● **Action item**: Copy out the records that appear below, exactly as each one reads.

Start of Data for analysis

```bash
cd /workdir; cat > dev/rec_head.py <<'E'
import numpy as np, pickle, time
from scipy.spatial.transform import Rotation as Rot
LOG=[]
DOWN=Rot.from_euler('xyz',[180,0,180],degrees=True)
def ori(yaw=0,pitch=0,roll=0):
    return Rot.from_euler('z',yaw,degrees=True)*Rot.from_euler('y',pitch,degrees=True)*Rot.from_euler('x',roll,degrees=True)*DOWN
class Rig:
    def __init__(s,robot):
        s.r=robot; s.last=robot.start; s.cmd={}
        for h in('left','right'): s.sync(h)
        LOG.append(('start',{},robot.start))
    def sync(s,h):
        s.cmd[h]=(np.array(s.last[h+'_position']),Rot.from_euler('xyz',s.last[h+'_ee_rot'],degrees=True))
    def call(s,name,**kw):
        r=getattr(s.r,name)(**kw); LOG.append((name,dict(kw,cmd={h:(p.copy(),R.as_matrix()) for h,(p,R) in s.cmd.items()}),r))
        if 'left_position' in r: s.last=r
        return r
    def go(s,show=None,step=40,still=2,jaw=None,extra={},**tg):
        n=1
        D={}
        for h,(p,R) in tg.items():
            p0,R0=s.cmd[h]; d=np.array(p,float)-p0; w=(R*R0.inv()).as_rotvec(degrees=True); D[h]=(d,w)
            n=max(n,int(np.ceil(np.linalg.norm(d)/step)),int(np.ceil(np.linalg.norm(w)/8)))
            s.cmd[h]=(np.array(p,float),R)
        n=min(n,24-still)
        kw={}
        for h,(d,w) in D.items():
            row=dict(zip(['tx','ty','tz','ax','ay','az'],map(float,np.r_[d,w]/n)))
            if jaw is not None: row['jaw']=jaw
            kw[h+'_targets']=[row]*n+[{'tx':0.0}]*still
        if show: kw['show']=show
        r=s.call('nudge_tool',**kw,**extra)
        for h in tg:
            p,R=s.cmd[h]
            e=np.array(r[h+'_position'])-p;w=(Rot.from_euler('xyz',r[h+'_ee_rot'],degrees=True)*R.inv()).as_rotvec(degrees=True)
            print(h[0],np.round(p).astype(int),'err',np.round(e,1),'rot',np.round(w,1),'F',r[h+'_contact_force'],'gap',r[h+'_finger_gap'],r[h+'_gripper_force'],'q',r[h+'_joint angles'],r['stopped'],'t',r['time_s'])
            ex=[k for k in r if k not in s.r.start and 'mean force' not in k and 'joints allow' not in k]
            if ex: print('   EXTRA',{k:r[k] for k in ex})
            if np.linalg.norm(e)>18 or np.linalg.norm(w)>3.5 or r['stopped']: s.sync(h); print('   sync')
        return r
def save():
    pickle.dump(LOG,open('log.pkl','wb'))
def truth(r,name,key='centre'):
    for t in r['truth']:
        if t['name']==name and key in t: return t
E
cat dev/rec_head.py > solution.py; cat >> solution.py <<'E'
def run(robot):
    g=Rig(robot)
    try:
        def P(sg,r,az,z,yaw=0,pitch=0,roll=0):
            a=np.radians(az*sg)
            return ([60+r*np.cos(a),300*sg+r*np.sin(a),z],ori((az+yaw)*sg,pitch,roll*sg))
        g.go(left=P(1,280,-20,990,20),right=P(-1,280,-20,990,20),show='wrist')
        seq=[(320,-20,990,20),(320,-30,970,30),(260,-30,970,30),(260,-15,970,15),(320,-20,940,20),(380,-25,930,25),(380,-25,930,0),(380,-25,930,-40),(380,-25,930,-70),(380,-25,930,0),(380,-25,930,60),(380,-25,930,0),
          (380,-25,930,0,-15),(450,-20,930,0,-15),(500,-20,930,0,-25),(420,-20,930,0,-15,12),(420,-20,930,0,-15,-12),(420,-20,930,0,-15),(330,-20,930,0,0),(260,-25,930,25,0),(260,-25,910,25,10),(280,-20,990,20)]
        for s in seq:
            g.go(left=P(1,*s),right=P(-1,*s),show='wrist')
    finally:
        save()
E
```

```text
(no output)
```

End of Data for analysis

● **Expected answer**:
```bash
cd /workdir; cat > dev/rec_head.py <<'E'
import numpy as np, pickle, time
from scipy.spatial.transform import Rotation as Rot
LOG=[]
DOWN=Rot.from_euler('xyz',[180,0,180],degrees=True)
def ori(yaw=0,pitch=0,roll=0):
    return Rot.from_euler('z',yaw,degrees=True)*Rot.from_euler('y',pitch,degrees=True)*Rot.from_euler('x',roll,degrees=True)*DOWN
class Rig:
    def __init__(s,robot):
        s.r=robot; s.last=robot.start; s.cmd={}
        for h in('left','right'): s.sync(h)
        LOG.append(('start',{},robot.start))
    def sync(s,h):
        s.cmd[h]=(np.array(s.last[h+'_position']),Rot.from_euler('xyz',s.last[h+'_ee_rot'],degrees=True))
    def call(s,name,**kw):
        r=getattr(s.r,name)(**kw); LOG.append((name,dict(kw,cmd={h:(p.copy(),R.as_matrix()) for h,(p,R) in s.cmd.items()}),r))
        if 'left_position' in r: s.last=r
        return r
    def go(s,show=None,step=40,still=2,jaw=None,extra={},**tg):
        n=1
        D={}
        for h,(p,R) in tg.items():
            p0,R0=s.cmd[h]; d=np.array(p,float)-p0; w=(R*R0.inv()).as_rotvec(degrees=True); D[h]=(d,w)
            n=max(n,int(np.ceil(np.linalg.norm(d)/step)),int(np.ceil(np.linalg.norm(w)/8)))
            s.cmd[h]=(np.array(p,float),R)
        n=min(n,24-still)
        kw={}
        for h,(d,w) in D.items():
            row=dict(zip(['tx','ty','tz','ax','ay','az'],map(float,np.r_[d,w]/n)))
            if jaw is not None: row['jaw']=jaw
            kw[h+'_targets']=[row]*n+[{'tx':0.0}]*still
        if show: kw['show']=show
        r=s.call('nudge_tool',**kw,**extra)
        for h in tg:
            p,R=s.cmd[h]
            e=np.array(r[h+'_position'])-p;w=(Rot.from_euler('xyz',r[h+'_ee_rot'],degrees=True)*R.inv()).as_rotvec(degrees=True)
            print(h[0],np.round(p).astype(int),'err',np.round(e,1),'rot',np.round(w,1),'F',r[h+'_contact_force'],'gap',r[h+'_finger_gap'],r[h+'_gripper_force'],'q',r[h+'_joint angles'],r['stopped'],'t',r['time_s'])
            ex=[k for k in r if k not in s.r.start and 'mean force' not in k and 'joints allow' not in k]
            if ex: print('   EXTRA',{k:r[k] for k in ex})
            if np.linalg.norm(e)>18 or np.linalg.norm(w)>3.5 or r['stopped']: s.sync(h); print('   sync')
        return r
def save():
    pickle.dump(LOG,open('log.pkl','wb'))
def truth(r,name,key='centre'):
    for t in r['truth']:
        if t['name']==name and key in t: return t
E
cat dev/rec_head.py > solution.py; cat >> solution.py <<'E'
def run(robot):
    g=Rig(robot)
    try:
        def P(sg,r,az,z,yaw=0,pitch=0,roll=0):
            a=np.radians(az*sg)
            return ([60+r*np.cos(a),300*sg+r*np.sin(a),z],ori((az+yaw)*sg,pitch,roll*sg))
        g.go(left=P(1,280,-20,990,20),right=P(-1,280,-20,990,20),show='wrist')
        seq=[(320,-20,990,20),(320,-30,970,30),(260,-30,970,30),(260,-15,970,15),(320,-20,940,20),(380,-25,930,25),(380,-25,930,0),(380,-25,930,-40),(380,-25,930,-70),(380,-25,930,0),(380,-25,930,60),(380,-25,930,0),
          (380,-25,930,0,-15),(450,-20,930,0,-15),(500,-20,930,0,-25),(420,-20,930,0,-15,12),(420,-20,930,0,-15,-12),(420,-20,930,0,-15),(330,-20,930,0,0),(260,-25,930,25,0),(260,-25,910,25,10),(280,-20,990,20)]
        for s in seq:
            g.go(left=P(1,*s),right=P(-1,*s),show='wrist')
    finally:
        save()
E
```

```text
(no output)
```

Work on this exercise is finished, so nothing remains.